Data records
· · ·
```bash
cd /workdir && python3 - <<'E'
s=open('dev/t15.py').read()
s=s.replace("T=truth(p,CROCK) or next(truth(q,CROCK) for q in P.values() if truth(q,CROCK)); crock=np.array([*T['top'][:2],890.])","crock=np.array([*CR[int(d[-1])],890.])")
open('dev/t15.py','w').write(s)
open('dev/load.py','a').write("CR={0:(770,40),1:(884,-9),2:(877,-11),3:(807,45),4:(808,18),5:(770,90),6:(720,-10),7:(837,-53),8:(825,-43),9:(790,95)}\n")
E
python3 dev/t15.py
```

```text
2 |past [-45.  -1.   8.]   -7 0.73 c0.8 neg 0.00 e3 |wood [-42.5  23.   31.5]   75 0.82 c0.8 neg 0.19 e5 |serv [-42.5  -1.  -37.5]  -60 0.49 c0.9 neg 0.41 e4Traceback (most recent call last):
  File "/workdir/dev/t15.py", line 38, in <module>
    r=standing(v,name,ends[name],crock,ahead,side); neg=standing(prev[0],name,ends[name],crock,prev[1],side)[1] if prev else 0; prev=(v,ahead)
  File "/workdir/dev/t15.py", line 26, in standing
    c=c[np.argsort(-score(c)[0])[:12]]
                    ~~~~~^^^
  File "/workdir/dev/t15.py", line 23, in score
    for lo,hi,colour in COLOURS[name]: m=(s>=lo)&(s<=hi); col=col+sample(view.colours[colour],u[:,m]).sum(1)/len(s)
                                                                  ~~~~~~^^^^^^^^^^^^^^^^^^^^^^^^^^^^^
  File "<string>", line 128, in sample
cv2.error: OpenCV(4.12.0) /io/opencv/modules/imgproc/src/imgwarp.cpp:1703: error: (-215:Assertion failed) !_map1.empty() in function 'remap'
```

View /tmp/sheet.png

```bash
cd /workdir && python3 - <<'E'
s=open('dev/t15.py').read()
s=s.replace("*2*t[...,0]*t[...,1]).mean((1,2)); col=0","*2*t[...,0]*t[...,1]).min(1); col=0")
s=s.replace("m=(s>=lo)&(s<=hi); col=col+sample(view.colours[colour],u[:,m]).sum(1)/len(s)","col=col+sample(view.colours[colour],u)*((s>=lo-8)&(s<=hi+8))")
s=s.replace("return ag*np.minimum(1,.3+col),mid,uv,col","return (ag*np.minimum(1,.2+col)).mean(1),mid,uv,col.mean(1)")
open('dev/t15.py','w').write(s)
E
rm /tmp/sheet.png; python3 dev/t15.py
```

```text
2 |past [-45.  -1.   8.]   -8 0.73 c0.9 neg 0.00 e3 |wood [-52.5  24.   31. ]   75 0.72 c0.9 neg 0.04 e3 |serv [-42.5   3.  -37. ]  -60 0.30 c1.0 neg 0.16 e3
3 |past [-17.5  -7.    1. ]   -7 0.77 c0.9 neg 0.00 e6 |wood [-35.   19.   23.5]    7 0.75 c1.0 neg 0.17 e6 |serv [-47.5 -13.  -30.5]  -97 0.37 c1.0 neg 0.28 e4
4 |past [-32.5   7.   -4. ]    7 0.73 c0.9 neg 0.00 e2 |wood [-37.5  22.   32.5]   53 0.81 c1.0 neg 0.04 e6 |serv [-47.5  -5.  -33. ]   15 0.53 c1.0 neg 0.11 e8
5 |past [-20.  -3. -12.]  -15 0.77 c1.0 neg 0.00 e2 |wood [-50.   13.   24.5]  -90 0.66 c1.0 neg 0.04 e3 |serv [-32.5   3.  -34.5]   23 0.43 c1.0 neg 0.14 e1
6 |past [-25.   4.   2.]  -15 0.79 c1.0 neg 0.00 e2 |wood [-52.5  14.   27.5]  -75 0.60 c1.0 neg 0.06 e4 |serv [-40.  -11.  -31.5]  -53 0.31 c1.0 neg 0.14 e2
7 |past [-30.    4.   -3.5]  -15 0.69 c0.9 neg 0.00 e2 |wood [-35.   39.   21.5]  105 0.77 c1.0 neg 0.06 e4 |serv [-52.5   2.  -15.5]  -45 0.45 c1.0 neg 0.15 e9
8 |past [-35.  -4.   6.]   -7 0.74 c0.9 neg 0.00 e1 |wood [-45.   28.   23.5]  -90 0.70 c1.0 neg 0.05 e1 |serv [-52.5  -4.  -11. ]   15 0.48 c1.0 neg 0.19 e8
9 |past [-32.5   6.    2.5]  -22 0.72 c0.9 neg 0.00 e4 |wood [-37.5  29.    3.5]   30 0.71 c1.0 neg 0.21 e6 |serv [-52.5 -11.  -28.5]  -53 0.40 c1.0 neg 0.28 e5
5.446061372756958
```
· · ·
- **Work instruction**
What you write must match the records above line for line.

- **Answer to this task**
```bash
cd /workdir && python3 - <<'E'
s=open('dev/t15.py').read()
s=s.replace("T=truth(p,CROCK) or next(truth(q,CROCK) for q in P.values() if truth(q,CROCK)); crock=np.array([*T['top'][:2],890.])","crock=np.array([*CR[int(d[-1])],890.])")
open('dev/t15.py','w').write(s)
open('dev/load.py','a').write("CR={0:(770,40),1:(884,-9),2:(877,-11),3:(807,45),4:(808,18),5:(770,90),6:(720,-10),7:(837,-53),8:(825,-43),9:(790,95)}\n")
E
python3 dev/t15.py
```

```text
2 |past [-45.  -1.   8.]   -7 0.73 c0.8 neg 0.00 e3 |wood [-42.5  23.   31.5]   75 0.82 c0.8 neg 0.19 e5 |serv [-42.5  -1.  -37.5]  -60 0.49 c0.9 neg 0.41 e4Traceback (most recent call last):
  File "/workdir/dev/t15.py", line 38, in <module>
    r=standing(v,name,ends[name],crock,ahead,side); neg=standing(prev[0],name,ends[name],crock,prev[1],side)[1] if prev else 0; prev=(v,ahead)
  File "/workdir/dev/t15.py", line 26, in standing
    c=c[np.argsort(-score(c)[0])[:12]]
                    ~~~~~^^^
  File "/workdir/dev/t15.py", line 23, in score
    for lo,hi,colour in COLOURS[name]: m=(s>=lo)&(s<=hi); col=col+sample(view.colours[colour],u[:,m]).sum(1)/len(s)
                                                                  ~~~~~~^^^^^^^^^^^^^^^^^^^^^^^^^^^^^
  File "<string>", line 128, in sample
cv2.error: OpenCV(4.12.0) /io/opencv/modules/imgproc/src/imgwarp.cpp:1703: error: (-215:Assertion failed) !_map1.empty() in function 'remap'
```

View /tmp/sheet.png

```bash
cd /workdir && python3 - <<'E'
s=open('dev/t15.py').read()
s=s.replace("*2*t[...,0]*t[...,1]).mean((1,2)); col=0","*2*t[...,0]*t[...,1]).min(1); col=0")
s=s.replace("m=(s>=lo)&(s<=hi); col=col+sample(view.colours[colour],u[:,m]).sum(1)/len(s)","col=col+sample(view.colours[colour],u)*((s>=lo-8)&(s<=hi+8))")
s=s.replace("return ag*np.minimum(1,.3+col),mid,uv,col","return (ag*np.minimum(1,.2+col)).mean(1),mid,uv,col.mean(1)")
open('dev/t15.py','w').write(s)
E
rm /tmp/sheet.png; python3 dev/t15.py
```

```text
2 |past [-45.  -1.   8.]   -8 0.73 c0.9 neg 0.00 e3 |wood [-52.5  24.   31. ]   75 0.72 c0.9 neg 0.04 e3 |serv [-42.5   3.  -37. ]  -60 0.30 c1.0 neg 0.16 e3
3 |past [-17.5  -7.    1. ]   -7 0.77 c0.9 neg 0.00 e6 |wood [-35.   19.   23.5]    7 0.75 c1.0 neg 0.17 e6 |serv [-47.5 -13.  -30.5]  -97 0.37 c1.0 neg 0.28 e4
4 |past [-32.5   7.   -4. ]    7 0.73 c0.9 neg 0.00 e2 |wood [-37.5  22.   32.5]   53 0.81 c1.0 neg 0.04 e6 |serv [-47.5  -5.  -33. ]   15 0.53 c1.0 neg 0.11 e8
5 |past [-20.  -3. -12.]  -15 0.77 c1.0 neg 0.00 e2 |wood [-50.   13.   24.5]  -90 0.66 c1.0 neg 0.04 e3 |serv [-32.5   3.  -34.5]   23 0.43 c1.0 neg 0.14 e1
6 |past [-25.   4.   2.]  -15 0.79 c1.0 neg 0.00 e2 |wood [-52.5  14.   27.5]  -75 0.60 c1.0 neg 0.06 e4 |serv [-40.  -11.  -31.5]  -53 0.31 c1.0 neg 0.14 e2
7 |past [-30.    4.   -3.5]  -15 0.69 c0.9 neg 0.00 e2 |wood [-35.   39.   21.5]  105 0.77 c1.0 neg 0.06 e4 |serv [-52.5   2.  -15.5]  -45 0.45 c1.0 neg 0.15 e9
8 |past [-35.  -4.   6.]   -7 0.74 c0.9 neg 0.00 e1 |wood [-45.   28.   23.5]  -90 0.70 c1.0 neg 0.05 e1 |serv [-52.5  -4.  -11. ]   15 0.48 c1.0 neg 0.19 e8
9 |past [-32.5   6.    2.5]  -22 0.72 c0.9 neg 0.00 e4 |wood [-37.5  29.    3.5]   30 0.71 c1.0 neg 0.21 e6 |serv [-52.5 -11.  -28.5]  -53 0.40 c1.0 neg 0.28 e5
5.446061372756958
```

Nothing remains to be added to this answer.